UNIDENTIFIED MALE: We opened in May, 2015. You`ll come in, you`ll meet your - - your driving coach and then driving coach will then take you onto the

track. We believe this - - this destination that we`ve created has got a long term future.

UNIDENTIFIED MALE: Porsche knows that driverless technology`s around the corner but they still want people to love driving even if they do less of

it on public roads. It`s like being a kid in a candy store.

UNIDENTIFIED MALE: Yeah, seriously.

UNIDENTIFIED MALE: All right, let`s get back to the real world. The rise of car sharing services has already made people accustomed to the idea of not

owning a car. Today, human drivers pick us up when we use Uber or Lyft, but that`s not going to last.

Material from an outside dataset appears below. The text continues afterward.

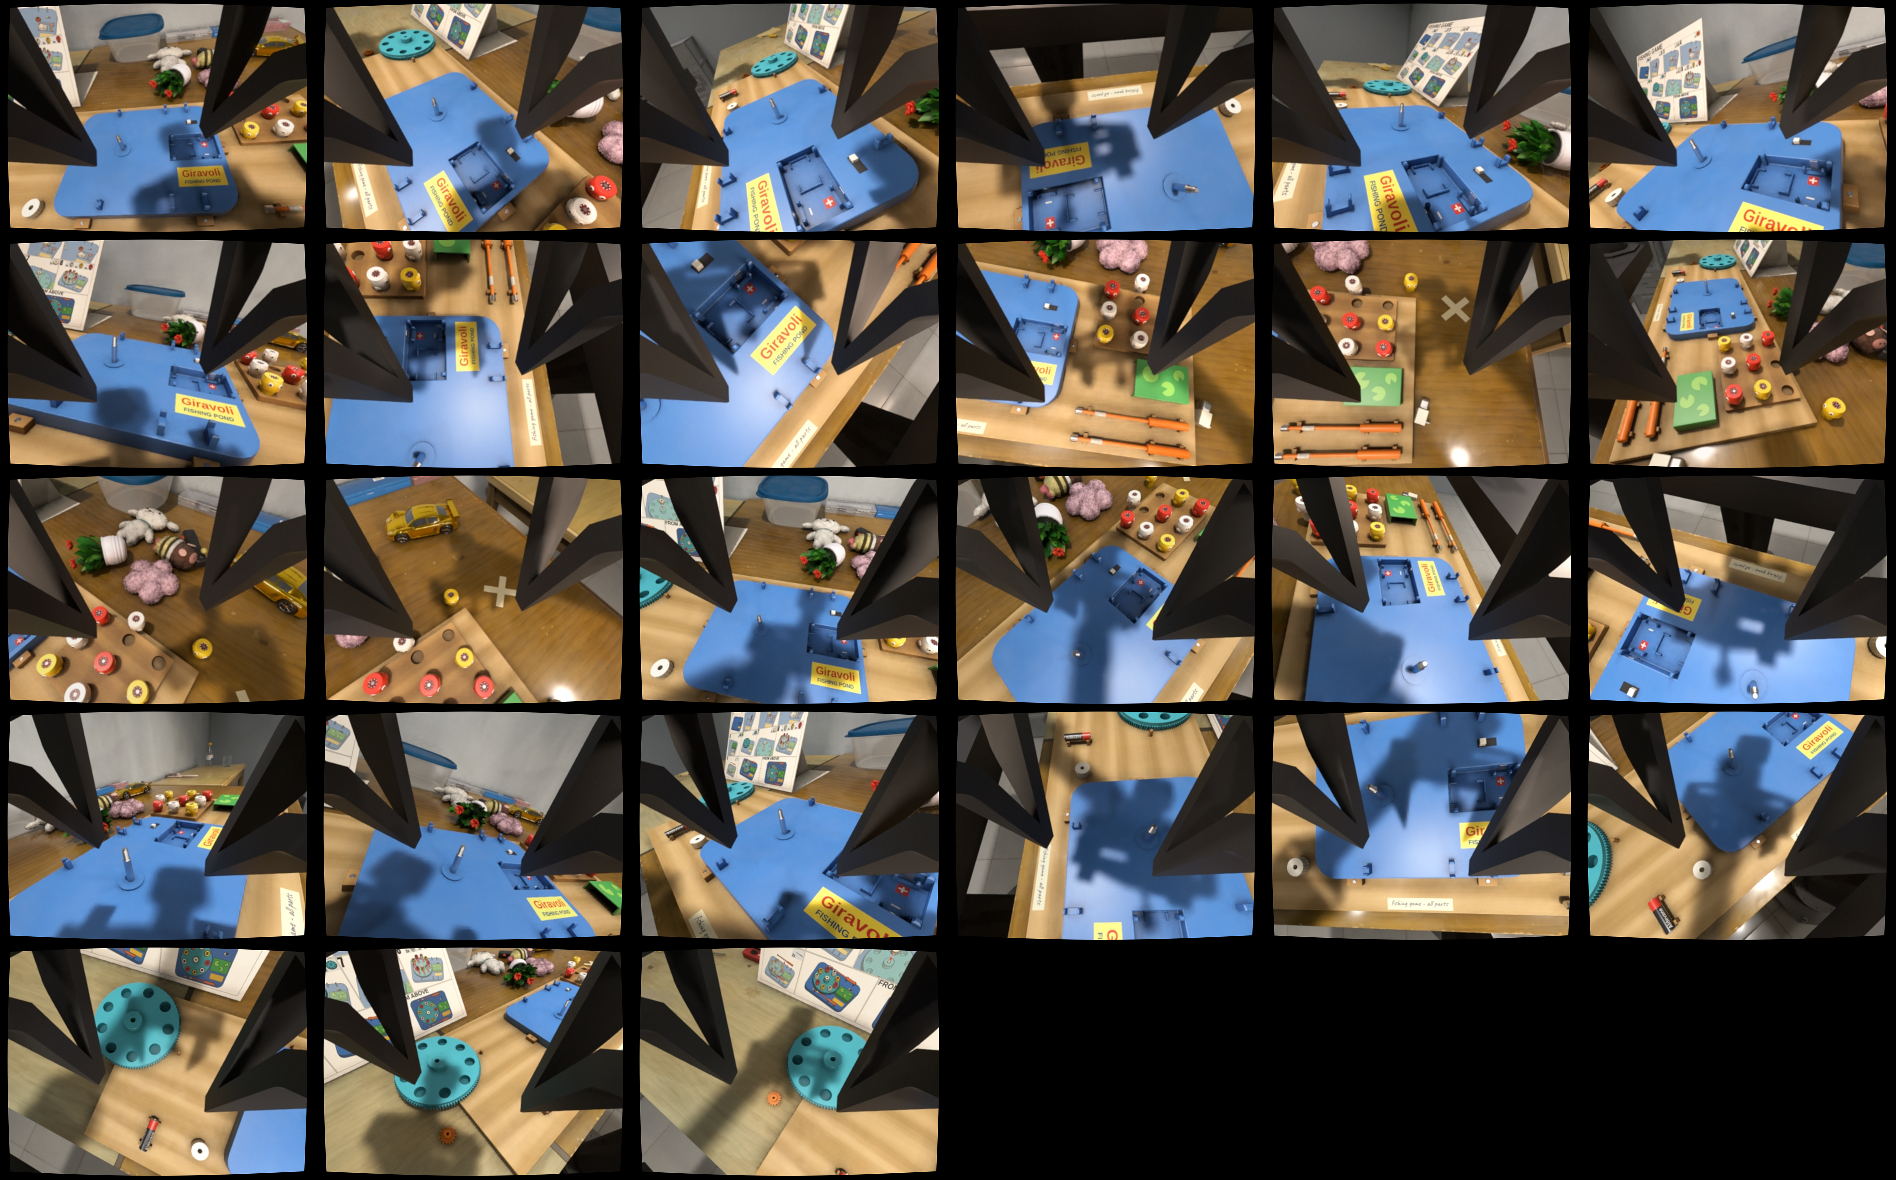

UNIDENTIFIED MALE: Autonomous ride sharing is absolutely coming. It is right around the corner, and you`ll see it in pockets at first and slowly

and surely you`ll start to see these vehicles all over the place. There is an opportunity on a long enough timeline where we may have a fleet that is

fully autonomous. As you start to see people adopt transportation as a service, the hope here is that cars will - - car ownership will slowly

decline.

UNIDENTIFIED MALE: The ripple effect of automation on our cities will be felt beyond just cars. Drones will roam the skies making deliveries and

robots like this one already in Washington, D.C. may bring food orders to your door very soon. In the nation`s capital, Starship Technologies

delivers food by an automated robot. There it is. Hello robot. I`d like a sandwich. Man. All right. So I just had a robot deliver me a sandwich on

the streets of Washington, D.C.

It`s just in the trial phase right now but in the future it could be a lot more common. Robots, drones, deliver your hoagie right to your house. All

you got to do is push a button on your app and you got yourself a sandwich. All of these changes won`t come easy, perhaps the biggest fear, what will

happen when all these robots get better at our jobs than we are? Will they replace us?

(END VIDEO CLIP)

AZUZ: OK. You heard phrases like eliminating car ownership and right around the corner but you also heard words like prototype and test car. To be

clear, experts say a cityscape with fully self driving cars is likely to be decades away and whether this would work in the country is another question

entirely. For the present, even with all the technology available to us, drivers are still "autonomostly" in control.

And even if driverless cars seem the technological next step, the intelligence of smart cars is still artificial. So smart design will have

to take the driver`s seat if people are to take a backseat role on the road ahead. I`m Carl Azuz and I "brake" for CNN.